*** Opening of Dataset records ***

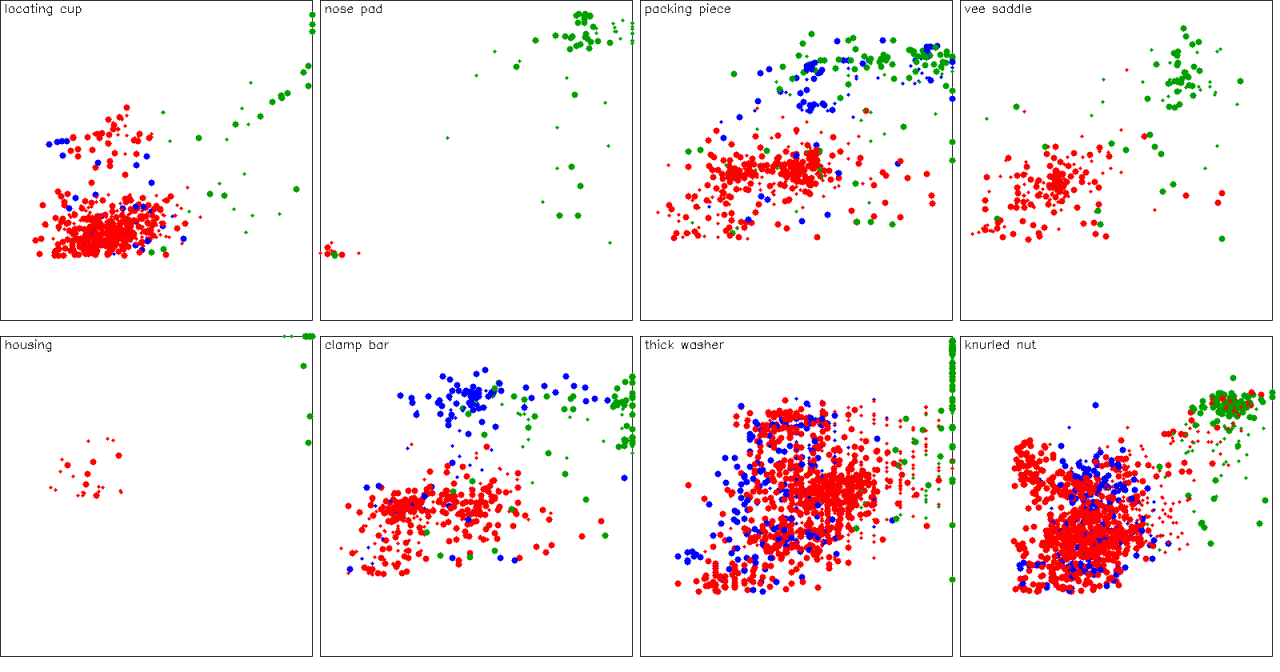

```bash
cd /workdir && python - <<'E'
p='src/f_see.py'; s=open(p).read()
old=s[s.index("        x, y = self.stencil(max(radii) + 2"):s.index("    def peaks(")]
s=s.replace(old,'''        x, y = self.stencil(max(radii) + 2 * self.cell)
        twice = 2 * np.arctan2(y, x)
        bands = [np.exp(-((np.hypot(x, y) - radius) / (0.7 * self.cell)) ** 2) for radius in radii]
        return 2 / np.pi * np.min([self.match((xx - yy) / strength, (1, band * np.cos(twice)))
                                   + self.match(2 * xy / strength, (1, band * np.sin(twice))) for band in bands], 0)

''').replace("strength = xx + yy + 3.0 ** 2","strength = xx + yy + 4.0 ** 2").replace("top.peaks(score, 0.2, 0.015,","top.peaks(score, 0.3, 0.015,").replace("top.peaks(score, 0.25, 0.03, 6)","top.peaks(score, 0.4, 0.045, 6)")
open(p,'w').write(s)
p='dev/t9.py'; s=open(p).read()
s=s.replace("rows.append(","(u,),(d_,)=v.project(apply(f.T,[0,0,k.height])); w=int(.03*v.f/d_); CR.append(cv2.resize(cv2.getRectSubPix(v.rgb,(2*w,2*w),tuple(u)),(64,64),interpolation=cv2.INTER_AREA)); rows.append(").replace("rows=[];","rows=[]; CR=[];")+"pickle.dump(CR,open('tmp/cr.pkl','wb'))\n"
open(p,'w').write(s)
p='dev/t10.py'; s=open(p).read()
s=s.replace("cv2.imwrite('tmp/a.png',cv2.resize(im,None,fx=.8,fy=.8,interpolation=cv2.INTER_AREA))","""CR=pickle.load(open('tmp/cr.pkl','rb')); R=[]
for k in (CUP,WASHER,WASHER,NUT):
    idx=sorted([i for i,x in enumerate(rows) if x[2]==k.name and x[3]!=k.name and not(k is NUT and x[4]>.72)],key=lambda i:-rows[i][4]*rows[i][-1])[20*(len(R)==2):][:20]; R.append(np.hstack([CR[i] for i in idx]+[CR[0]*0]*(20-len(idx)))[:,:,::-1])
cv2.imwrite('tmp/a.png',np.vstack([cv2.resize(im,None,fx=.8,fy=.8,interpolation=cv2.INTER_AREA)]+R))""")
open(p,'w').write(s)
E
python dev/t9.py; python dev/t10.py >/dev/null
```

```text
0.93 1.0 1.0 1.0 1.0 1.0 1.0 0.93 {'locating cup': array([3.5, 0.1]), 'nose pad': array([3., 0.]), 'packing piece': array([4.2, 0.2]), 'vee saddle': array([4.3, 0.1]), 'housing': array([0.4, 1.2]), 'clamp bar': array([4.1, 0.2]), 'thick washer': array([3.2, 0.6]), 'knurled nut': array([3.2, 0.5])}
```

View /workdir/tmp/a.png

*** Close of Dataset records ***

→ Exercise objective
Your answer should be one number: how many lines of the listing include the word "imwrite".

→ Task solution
2